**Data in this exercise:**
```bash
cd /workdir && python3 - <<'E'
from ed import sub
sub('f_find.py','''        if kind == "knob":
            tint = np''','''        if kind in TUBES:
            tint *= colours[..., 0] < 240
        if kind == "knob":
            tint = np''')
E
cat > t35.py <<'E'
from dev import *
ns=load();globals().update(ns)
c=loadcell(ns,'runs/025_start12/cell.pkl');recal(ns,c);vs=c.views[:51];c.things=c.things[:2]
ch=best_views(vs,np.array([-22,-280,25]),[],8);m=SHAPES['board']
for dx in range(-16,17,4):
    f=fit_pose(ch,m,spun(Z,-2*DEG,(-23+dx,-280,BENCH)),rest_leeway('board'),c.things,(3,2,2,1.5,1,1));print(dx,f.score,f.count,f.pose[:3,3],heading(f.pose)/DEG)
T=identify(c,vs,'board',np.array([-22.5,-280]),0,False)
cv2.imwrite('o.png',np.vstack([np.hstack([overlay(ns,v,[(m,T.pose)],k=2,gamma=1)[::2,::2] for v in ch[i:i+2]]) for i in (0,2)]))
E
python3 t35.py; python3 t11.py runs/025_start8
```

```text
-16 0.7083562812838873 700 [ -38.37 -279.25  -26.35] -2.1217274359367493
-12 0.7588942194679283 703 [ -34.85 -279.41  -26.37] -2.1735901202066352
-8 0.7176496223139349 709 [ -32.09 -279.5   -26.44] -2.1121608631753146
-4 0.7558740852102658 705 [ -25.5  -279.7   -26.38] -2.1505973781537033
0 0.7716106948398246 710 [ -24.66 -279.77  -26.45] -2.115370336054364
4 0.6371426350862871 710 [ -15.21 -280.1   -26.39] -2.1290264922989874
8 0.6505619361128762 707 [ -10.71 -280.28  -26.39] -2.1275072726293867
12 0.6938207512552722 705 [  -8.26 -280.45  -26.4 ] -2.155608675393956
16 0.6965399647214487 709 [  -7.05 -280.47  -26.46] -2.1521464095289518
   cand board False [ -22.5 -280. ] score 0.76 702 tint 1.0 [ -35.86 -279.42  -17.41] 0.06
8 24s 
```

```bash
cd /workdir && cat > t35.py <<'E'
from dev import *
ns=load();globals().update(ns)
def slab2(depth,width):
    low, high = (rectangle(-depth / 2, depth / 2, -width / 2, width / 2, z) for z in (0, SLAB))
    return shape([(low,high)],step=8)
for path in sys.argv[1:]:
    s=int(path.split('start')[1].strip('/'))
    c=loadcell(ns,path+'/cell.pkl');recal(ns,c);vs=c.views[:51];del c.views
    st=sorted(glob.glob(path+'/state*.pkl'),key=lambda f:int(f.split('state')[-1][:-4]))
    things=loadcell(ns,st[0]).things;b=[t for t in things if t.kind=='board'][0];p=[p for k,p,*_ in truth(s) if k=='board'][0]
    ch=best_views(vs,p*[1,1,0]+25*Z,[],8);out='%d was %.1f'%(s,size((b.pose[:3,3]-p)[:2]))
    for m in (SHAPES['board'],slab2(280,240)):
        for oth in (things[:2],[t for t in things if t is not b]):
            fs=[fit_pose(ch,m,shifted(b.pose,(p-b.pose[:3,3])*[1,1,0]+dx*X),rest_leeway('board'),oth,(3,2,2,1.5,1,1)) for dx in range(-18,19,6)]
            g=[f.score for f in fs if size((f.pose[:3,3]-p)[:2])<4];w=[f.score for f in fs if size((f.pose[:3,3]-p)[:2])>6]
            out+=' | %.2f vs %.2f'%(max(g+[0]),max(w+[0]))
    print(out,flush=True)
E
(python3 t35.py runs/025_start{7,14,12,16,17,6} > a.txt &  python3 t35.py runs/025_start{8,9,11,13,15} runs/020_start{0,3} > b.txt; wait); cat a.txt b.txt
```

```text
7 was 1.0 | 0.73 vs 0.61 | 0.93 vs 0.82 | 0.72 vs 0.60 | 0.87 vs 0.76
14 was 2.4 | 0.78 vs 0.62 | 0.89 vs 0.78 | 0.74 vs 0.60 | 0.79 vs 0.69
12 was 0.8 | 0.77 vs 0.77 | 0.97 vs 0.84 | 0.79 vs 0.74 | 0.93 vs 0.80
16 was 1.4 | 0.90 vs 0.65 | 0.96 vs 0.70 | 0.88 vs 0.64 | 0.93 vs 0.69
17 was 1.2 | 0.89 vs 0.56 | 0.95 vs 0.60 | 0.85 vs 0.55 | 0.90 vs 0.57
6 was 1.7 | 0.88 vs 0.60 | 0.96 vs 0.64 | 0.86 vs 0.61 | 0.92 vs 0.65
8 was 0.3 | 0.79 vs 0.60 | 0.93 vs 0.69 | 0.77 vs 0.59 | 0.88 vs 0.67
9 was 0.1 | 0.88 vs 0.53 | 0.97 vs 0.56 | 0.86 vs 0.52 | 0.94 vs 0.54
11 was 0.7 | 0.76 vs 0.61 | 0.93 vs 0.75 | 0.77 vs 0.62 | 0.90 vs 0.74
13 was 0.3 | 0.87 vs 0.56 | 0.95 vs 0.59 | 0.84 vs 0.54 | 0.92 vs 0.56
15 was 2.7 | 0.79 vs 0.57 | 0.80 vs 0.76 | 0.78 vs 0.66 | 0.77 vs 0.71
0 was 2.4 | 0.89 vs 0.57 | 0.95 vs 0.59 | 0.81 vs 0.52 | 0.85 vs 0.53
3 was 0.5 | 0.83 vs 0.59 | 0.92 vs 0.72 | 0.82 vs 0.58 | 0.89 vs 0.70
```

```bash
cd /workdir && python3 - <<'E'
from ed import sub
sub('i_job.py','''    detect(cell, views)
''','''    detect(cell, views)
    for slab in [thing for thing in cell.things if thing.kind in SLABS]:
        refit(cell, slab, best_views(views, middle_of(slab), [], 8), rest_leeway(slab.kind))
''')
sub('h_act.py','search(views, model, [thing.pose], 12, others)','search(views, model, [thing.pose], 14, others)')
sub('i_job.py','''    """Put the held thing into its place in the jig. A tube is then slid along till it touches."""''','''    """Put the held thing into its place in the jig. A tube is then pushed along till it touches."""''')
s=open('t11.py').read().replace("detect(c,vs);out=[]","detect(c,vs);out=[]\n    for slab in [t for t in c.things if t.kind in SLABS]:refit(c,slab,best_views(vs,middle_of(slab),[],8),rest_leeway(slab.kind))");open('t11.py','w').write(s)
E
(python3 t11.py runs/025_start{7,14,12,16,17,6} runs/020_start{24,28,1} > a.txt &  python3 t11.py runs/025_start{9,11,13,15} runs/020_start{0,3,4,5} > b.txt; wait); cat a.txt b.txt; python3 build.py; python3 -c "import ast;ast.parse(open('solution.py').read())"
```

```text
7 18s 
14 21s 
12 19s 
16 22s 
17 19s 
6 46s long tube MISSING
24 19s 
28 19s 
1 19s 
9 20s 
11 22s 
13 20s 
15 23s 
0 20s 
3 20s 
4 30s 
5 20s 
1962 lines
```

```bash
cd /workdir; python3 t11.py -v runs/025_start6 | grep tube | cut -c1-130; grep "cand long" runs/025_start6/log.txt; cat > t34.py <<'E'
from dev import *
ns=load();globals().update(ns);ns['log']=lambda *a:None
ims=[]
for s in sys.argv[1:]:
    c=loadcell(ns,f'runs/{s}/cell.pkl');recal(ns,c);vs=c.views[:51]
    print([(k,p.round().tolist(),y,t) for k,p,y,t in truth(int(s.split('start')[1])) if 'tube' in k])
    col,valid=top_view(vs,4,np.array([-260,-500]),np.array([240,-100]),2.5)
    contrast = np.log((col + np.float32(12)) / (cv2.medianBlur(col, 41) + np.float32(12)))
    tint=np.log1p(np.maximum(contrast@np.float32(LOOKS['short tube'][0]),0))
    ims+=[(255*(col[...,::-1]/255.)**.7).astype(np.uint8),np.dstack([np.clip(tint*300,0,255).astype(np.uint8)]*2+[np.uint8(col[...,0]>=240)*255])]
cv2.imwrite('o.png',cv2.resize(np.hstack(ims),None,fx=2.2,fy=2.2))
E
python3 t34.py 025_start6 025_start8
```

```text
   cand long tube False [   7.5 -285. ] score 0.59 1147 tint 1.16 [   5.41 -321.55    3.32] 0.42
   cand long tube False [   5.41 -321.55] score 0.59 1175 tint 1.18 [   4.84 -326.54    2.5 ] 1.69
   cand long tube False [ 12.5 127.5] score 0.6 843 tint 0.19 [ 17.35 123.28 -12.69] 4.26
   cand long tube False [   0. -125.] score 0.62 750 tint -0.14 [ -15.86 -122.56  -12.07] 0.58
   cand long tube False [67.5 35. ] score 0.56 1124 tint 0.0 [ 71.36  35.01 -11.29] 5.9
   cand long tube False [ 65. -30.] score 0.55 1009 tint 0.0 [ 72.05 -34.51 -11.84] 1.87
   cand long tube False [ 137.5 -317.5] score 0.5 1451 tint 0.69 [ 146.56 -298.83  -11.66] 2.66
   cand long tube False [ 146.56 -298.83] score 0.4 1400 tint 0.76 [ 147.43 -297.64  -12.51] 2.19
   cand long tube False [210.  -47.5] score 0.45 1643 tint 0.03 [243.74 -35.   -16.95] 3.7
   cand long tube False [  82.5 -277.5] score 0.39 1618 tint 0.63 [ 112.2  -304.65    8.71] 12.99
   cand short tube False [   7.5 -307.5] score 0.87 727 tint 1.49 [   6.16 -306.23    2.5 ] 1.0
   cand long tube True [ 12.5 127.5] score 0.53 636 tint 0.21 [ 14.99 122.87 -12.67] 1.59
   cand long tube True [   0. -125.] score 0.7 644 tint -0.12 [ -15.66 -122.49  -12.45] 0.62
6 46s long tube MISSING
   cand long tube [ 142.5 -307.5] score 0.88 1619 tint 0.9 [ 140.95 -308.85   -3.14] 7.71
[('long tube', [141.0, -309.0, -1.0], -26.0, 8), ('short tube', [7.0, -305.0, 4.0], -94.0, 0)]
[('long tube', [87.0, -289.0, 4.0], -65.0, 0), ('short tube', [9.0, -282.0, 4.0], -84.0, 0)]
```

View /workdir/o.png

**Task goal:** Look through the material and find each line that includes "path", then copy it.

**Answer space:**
for path in sys.argv[1:]:
    s=int(path.split('start')[1].strip('/'))
    c=loadcell(ns,path+'/cell.pkl');recal(ns,c);vs=c.views[:51];del c.views
    st=sorted(glob.glob(path+'/state*.pkl'),key=lambda f:int(f.split('state')[-1][:-4]))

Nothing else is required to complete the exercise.